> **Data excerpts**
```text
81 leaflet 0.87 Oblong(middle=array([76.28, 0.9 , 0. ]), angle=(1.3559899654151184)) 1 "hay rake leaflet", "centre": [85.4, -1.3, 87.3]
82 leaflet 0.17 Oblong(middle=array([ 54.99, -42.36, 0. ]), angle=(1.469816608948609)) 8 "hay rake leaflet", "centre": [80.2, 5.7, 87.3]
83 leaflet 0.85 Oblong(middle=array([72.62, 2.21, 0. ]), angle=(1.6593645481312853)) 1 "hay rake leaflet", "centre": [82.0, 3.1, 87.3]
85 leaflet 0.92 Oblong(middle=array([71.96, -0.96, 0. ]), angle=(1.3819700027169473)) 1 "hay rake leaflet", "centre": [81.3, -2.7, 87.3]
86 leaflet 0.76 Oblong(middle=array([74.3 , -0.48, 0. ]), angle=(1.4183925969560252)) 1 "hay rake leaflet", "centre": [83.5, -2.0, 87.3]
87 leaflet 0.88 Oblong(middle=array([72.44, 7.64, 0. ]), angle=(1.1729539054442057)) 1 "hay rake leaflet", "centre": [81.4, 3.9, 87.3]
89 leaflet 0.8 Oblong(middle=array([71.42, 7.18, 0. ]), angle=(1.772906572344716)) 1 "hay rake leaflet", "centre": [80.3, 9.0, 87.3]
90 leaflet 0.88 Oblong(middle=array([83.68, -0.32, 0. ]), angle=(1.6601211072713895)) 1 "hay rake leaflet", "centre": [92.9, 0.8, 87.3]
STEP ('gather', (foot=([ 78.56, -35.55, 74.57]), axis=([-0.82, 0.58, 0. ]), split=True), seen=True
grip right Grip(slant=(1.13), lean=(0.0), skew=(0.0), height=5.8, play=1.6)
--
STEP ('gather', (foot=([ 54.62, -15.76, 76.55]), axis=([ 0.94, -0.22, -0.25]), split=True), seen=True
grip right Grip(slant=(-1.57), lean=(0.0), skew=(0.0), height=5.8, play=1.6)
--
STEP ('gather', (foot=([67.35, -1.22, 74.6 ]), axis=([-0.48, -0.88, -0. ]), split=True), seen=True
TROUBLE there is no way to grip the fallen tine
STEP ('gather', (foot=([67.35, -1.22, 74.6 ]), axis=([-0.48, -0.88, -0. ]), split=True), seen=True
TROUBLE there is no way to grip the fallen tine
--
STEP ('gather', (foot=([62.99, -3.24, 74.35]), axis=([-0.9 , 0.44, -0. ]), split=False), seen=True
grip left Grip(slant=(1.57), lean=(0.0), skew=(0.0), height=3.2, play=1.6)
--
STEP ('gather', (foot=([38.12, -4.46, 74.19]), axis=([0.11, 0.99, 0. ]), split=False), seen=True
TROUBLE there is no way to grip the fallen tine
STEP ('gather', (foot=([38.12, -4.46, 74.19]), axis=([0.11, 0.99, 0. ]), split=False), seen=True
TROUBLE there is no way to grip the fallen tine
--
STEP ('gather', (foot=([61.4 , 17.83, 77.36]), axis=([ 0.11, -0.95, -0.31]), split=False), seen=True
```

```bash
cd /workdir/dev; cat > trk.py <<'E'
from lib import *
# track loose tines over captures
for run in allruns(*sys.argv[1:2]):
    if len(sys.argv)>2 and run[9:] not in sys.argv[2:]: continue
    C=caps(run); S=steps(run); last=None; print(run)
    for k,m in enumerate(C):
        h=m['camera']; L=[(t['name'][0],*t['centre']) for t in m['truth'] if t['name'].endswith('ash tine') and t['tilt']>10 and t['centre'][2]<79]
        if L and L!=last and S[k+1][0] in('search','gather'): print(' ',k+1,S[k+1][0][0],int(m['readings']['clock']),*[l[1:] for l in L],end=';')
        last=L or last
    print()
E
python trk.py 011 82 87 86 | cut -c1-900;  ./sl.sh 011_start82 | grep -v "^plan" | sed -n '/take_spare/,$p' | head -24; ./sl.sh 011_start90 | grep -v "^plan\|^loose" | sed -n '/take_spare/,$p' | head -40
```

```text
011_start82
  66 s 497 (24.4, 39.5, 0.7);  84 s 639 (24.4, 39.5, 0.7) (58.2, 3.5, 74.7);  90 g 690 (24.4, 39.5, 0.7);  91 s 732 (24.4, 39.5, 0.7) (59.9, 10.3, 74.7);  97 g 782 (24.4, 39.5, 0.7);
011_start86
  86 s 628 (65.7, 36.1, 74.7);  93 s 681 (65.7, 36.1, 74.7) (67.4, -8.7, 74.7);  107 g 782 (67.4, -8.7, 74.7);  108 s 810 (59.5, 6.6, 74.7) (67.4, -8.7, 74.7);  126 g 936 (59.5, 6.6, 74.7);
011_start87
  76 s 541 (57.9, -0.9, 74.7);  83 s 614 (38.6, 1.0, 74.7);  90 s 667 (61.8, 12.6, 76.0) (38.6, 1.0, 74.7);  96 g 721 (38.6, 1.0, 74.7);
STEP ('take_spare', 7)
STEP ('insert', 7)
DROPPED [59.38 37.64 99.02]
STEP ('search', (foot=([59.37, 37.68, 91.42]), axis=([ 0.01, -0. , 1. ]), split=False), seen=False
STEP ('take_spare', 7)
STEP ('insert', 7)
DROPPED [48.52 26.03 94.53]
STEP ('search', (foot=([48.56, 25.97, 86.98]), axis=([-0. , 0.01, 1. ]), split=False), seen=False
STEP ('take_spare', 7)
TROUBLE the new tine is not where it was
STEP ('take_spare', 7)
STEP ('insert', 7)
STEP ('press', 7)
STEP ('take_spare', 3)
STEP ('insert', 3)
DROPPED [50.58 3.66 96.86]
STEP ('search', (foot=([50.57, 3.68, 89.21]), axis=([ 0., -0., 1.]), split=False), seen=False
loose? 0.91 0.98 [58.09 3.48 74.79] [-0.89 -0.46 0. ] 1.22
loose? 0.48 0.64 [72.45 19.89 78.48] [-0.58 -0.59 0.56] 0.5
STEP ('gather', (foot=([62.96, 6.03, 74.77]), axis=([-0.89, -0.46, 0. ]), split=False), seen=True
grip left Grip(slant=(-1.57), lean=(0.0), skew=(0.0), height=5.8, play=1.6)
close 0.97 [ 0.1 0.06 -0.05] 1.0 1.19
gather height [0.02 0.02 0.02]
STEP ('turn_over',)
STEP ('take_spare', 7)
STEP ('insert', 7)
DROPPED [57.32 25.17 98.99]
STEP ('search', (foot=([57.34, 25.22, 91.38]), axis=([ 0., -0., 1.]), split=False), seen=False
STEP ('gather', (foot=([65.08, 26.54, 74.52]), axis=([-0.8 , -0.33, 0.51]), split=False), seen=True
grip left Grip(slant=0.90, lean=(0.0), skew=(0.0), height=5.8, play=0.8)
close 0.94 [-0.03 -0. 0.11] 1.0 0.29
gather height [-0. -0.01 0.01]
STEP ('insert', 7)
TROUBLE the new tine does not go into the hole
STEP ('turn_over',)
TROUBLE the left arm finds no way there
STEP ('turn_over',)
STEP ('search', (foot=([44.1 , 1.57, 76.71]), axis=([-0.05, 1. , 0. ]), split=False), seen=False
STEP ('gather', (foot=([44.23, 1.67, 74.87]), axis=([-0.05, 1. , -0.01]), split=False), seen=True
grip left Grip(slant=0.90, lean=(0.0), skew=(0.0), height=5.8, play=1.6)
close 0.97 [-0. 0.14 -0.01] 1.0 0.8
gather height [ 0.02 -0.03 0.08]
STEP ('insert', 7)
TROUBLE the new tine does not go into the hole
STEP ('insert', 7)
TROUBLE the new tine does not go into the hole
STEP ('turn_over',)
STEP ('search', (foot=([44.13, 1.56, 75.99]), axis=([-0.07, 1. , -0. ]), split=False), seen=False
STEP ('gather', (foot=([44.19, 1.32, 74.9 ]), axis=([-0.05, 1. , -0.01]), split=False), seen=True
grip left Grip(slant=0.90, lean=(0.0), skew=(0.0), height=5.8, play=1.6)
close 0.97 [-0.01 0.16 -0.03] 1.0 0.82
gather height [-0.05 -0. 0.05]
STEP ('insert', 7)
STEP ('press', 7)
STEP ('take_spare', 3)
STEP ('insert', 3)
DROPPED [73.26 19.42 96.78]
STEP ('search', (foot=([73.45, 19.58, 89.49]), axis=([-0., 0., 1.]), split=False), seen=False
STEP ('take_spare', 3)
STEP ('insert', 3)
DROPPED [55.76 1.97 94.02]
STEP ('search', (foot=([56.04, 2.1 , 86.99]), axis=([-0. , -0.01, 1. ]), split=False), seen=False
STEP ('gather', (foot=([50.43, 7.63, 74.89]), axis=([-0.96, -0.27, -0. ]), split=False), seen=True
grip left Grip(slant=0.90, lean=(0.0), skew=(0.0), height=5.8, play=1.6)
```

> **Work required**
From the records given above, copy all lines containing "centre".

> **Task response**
81 leaflet 0.87 Oblong(middle=array([76.28, 0.9 , 0. ]), angle=(1.3559899654151184)) 1 "hay rake leaflet", "centre": [85.4, -1.3, 87.3]
82 leaflet 0.17 Oblong(middle=array([ 54.99, -42.36, 0. ]), angle=(1.469816608948609)) 8 "hay rake leaflet", "centre": [80.2, 5.7, 87.3]
83 leaflet 0.85 Oblong(middle=array([72.62, 2.21, 0. ]), angle=(1.6593645481312853)) 1 "hay rake leaflet", "centre": [82.0, 3.1, 87.3]
85 leaflet 0.92 Oblong(middle=array([71.96, -0.96, 0. ]), angle=(1.3819700027169473)) 1 "hay rake leaflet", "centre": [81.3, -2.7, 87.3]
86 leaflet 0.76 Oblong(middle=array([74.3 , -0.48, 0. ]), angle=(1.4183925969560252)) 1 "hay rake leaflet", "centre": [83.5, -2.0, 87.3]
87 leaflet 0.88 Oblong(middle=array([72.44, 7.64, 0. ]), angle=(1.1729539054442057)) 1 "hay rake leaflet", "centre": [81.4, 3.9, 87.3]
89 leaflet 0.8 Oblong(middle=array([71.42, 7.18, 0. ]), angle=(1.772906572344716)) 1 "hay rake leaflet", "centre": [80.3, 9.0, 87.3]
90 leaflet 0.88 Oblong(middle=array([83.68, -0.32, 0. ]), angle=(1.6601211072713895)) 1 "hay rake leaflet", "centre": [92.9, 0.8, 87.3]
        h=m['camera']; L=[(t['name'][0],*t['centre']) for t in m['truth'] if t['name'].endswith('ash tine') and t['tilt']>10 and t['centre'][2]<79]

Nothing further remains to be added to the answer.